Shortly after Ahmed was forcibly called up in 1982, an army officer suggested that he join the party. If not, the officer said, Ahmed would be sent to the front. A small opportunity to defy the government had presented itself. "What," replied Ahmed, "are all those people up there defending the country not party members?" The officer seemed nonplused at his impertinence and told him to shut up.
Ahmed says he spent five wasted years at the front but never had to fight the Iranians. In 1988, when the cease-fire was announced, he and his comrades emptied their rifles into the air in celebration.
The conflict was pointless, he said. "The only effect of the war was dead bodies." Iran acknowledged that nearly 300,000 people died in the war; estimates of the Iraqi dead range from 160,000 to 240,000.
Gulf War
The suffering continued with Iraq's 1990 invasion of Kuwait and the ensuing Gulf War. United Nations sanctions paralyzed the economy -- and the Iraqi branch of Ahmed's company -- until the government agreed in 1996 to a U.N. program that would allow it to use oil money to buy food and medicine, begin rebuilding the country and pay war reparations.
Ahmed began to have more to do at the office.

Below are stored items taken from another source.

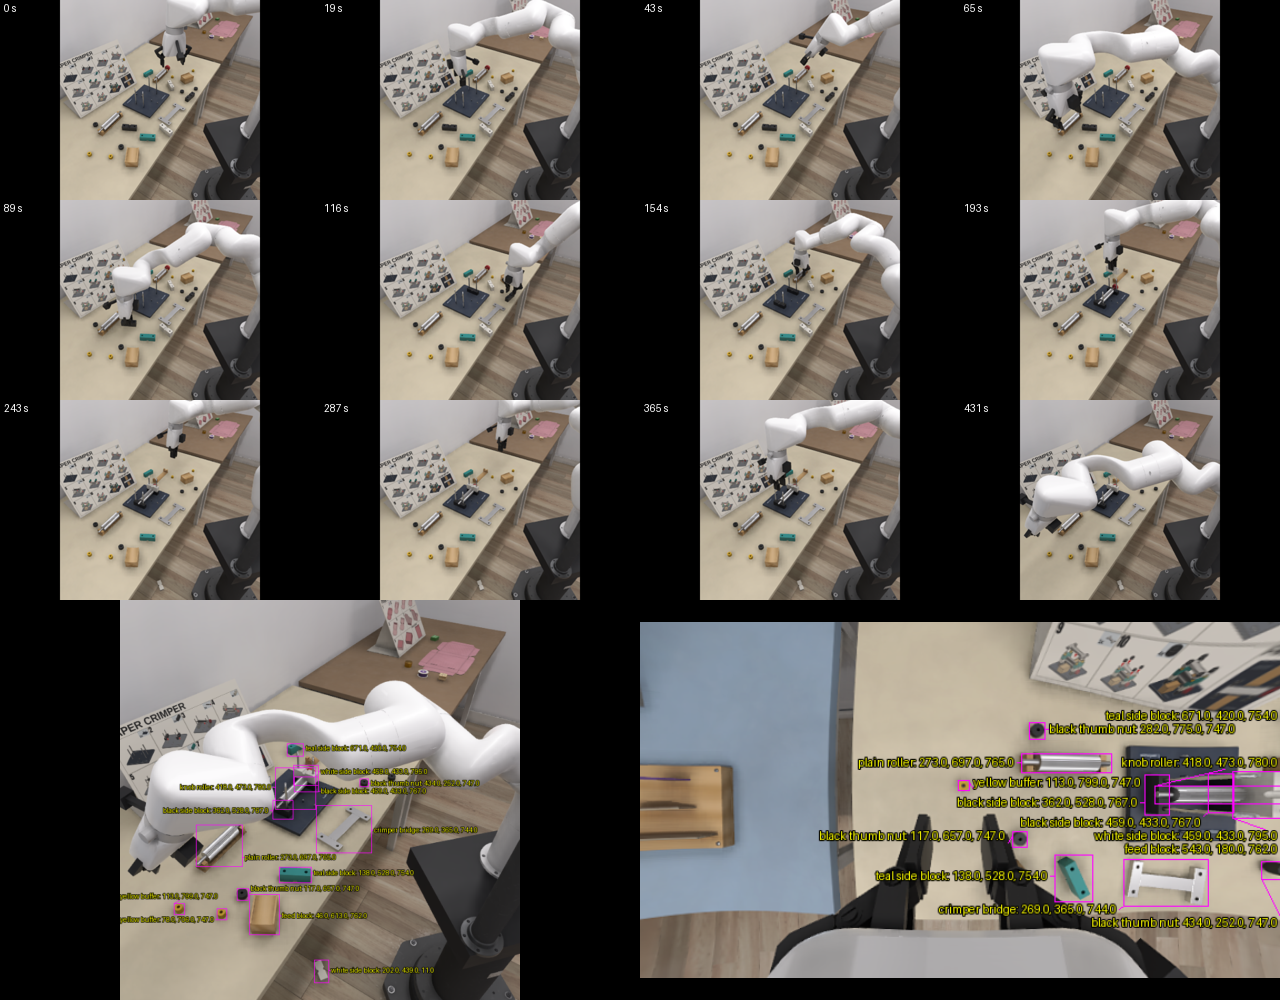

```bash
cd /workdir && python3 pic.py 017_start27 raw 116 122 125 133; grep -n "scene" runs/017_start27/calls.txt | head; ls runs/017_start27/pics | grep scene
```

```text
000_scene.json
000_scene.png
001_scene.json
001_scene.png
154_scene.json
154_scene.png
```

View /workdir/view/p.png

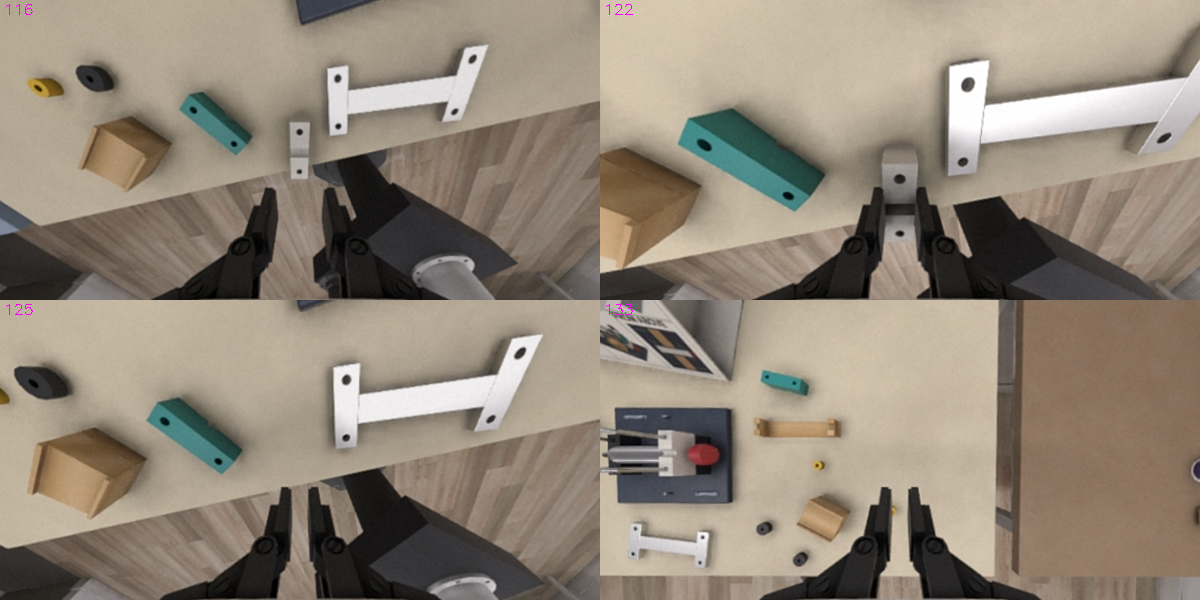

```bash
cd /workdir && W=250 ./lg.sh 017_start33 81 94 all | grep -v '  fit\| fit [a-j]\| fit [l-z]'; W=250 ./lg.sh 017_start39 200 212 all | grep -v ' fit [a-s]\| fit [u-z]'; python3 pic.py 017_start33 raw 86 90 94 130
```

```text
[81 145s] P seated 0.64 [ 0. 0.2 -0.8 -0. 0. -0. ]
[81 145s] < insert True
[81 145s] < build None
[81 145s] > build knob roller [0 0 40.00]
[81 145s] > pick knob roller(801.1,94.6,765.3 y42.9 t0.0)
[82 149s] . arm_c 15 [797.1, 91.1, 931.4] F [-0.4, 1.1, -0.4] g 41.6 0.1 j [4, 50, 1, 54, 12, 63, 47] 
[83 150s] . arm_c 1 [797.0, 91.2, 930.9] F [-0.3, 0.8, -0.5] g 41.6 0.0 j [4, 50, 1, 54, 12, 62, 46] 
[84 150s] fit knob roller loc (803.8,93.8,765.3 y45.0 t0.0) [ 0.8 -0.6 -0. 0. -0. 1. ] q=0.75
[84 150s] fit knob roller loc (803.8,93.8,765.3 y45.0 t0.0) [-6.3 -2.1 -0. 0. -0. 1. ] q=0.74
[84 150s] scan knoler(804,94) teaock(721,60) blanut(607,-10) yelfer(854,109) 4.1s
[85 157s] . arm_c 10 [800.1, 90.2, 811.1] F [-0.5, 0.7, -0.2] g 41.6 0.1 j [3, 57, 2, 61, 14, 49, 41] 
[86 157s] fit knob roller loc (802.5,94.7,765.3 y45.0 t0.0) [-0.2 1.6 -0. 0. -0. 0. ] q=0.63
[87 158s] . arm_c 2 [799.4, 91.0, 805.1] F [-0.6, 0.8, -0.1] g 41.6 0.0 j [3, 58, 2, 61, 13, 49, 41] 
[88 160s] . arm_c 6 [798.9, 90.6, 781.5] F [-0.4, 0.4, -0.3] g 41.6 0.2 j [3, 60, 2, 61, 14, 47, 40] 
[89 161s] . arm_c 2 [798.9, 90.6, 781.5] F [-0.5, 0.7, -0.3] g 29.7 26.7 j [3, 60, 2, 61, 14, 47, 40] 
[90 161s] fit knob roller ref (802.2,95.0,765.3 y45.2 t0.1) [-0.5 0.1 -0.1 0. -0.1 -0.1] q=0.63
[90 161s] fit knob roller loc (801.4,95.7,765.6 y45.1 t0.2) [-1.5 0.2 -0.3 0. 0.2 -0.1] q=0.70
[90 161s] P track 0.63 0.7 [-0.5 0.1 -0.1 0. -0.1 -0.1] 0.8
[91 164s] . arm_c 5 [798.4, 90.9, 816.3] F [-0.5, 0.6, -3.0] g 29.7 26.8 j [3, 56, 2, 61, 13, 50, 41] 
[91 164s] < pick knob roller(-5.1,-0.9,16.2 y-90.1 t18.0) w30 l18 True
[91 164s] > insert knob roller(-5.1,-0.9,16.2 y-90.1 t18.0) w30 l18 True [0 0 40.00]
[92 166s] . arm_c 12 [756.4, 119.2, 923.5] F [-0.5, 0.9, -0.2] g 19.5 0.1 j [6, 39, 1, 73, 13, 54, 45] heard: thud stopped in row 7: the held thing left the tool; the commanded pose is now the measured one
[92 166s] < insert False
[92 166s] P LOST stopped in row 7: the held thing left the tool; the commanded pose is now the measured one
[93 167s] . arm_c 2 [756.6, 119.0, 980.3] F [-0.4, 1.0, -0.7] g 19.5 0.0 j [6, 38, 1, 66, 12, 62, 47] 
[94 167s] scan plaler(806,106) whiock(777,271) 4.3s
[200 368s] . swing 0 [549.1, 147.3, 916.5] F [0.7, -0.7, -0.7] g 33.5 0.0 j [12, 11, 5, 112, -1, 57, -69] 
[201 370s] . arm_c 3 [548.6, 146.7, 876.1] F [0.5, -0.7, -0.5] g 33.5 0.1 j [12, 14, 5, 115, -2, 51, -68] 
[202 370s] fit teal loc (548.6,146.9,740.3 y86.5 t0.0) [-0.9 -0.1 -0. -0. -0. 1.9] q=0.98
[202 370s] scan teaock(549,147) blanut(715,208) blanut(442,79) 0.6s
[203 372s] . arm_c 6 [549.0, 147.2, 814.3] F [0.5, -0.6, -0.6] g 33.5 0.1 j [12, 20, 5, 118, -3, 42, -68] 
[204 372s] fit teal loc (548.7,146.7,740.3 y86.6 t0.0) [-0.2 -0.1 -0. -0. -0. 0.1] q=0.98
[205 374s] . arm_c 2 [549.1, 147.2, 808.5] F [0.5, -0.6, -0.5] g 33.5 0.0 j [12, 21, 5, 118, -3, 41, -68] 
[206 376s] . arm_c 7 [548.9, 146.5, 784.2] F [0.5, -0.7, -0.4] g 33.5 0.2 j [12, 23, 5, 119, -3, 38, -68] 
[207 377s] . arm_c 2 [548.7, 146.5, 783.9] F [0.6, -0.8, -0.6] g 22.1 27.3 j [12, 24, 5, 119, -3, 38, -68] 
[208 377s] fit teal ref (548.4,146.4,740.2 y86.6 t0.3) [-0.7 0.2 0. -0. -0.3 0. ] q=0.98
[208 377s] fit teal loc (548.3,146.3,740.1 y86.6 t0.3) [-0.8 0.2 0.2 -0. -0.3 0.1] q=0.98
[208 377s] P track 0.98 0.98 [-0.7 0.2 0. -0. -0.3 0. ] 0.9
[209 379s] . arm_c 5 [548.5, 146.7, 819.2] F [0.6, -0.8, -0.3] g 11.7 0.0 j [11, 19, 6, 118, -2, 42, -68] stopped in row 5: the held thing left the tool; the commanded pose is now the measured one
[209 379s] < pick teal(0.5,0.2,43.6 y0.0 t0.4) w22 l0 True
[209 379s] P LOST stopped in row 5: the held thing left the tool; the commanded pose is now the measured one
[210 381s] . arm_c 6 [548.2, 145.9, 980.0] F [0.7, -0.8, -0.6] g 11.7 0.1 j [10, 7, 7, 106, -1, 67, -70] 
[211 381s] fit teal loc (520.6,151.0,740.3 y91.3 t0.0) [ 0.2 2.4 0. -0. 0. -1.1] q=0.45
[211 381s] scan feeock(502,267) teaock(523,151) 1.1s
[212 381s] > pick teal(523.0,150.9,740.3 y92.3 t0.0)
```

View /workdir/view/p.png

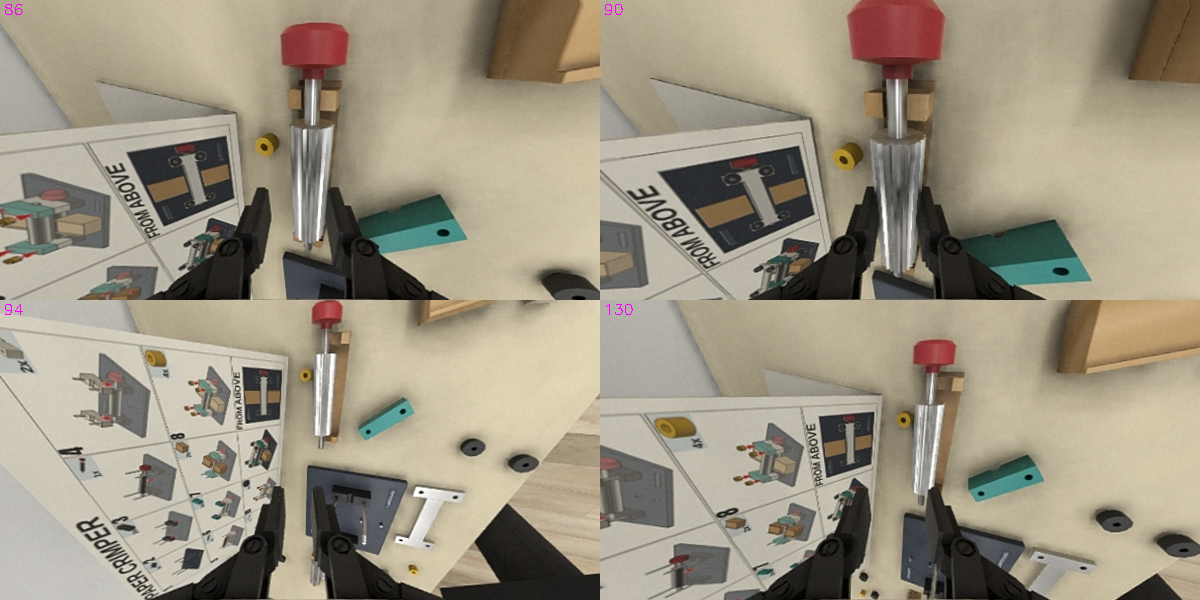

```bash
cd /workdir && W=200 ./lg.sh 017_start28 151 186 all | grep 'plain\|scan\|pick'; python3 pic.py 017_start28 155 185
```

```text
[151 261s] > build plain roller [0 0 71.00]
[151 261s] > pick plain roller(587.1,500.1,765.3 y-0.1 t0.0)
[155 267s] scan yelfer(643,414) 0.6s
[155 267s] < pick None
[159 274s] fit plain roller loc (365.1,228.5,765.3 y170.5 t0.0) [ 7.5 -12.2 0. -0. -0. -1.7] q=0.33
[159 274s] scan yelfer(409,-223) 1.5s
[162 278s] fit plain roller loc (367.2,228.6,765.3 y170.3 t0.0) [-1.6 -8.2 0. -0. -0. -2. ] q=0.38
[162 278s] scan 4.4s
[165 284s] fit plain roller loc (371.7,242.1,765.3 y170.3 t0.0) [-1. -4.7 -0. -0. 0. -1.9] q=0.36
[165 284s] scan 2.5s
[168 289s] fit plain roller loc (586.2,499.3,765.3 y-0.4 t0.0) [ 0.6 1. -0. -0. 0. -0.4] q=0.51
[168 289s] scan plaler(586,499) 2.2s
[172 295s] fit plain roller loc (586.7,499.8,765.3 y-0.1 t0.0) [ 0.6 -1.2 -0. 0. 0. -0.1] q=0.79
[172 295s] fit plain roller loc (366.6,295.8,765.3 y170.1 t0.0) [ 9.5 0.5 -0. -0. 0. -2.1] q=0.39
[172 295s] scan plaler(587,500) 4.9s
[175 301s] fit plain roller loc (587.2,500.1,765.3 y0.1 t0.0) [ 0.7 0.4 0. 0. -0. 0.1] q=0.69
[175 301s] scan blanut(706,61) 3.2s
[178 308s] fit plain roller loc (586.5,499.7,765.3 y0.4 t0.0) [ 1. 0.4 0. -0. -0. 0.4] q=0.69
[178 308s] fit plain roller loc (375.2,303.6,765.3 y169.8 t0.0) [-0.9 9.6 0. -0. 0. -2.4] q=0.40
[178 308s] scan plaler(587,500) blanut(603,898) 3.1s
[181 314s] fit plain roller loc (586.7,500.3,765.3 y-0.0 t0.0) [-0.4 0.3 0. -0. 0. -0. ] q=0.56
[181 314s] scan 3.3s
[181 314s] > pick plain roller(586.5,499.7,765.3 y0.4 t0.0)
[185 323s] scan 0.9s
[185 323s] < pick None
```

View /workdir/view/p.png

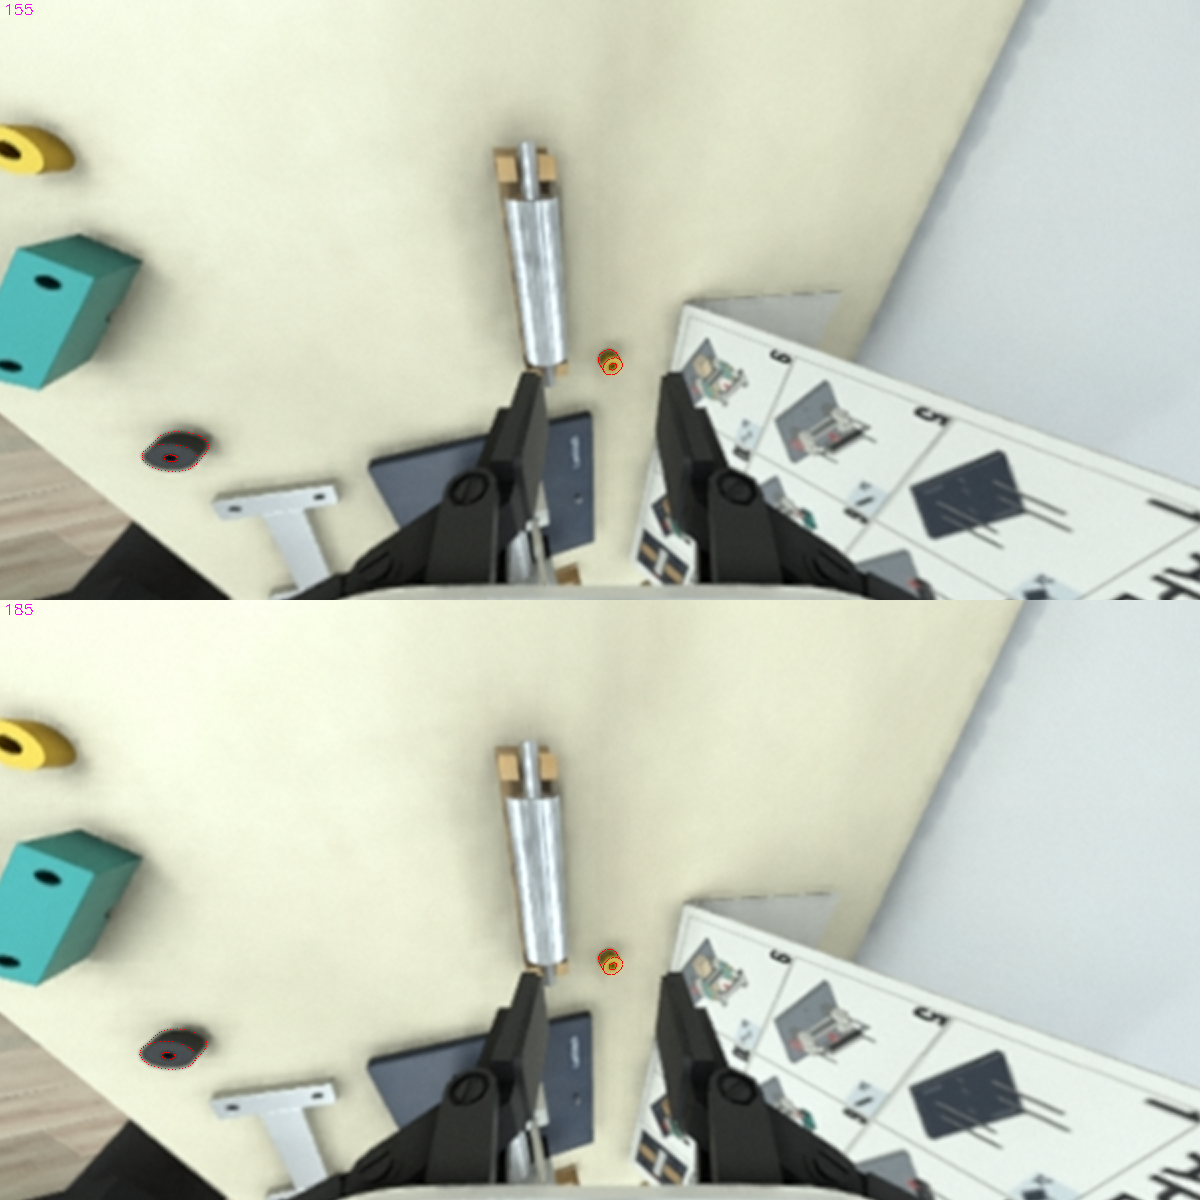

Because of the U.N. oil-for-food program, business is good now. But survival demands accepting the intrusions of the regime.
Ahmed suspects his international phone calls are monitored; he knows his e-mails are read by the authorities. He once complained to the state-run Internet service provider that his messages were taking days to reach their recipients. An official advised him to write more simply, presumably to speed the work of the intelligence agents vetting Ahmed's e-mail.
With President Bush threatening to depose Saddam, Ahmed has begun to consider an American intervention in Iraq's affairs, one that might end Saddam's rule. Would he support the United States in such a war?
The quandary pains him. "This is the critical question," he said, rubbing his eyes and forehead. "We want change but we want it a different way." He is skeptical about the aftermath -- the prospect of a U.S. occupation followed by the imposition of a leadership made up of members of the exiled Iraqi opposition.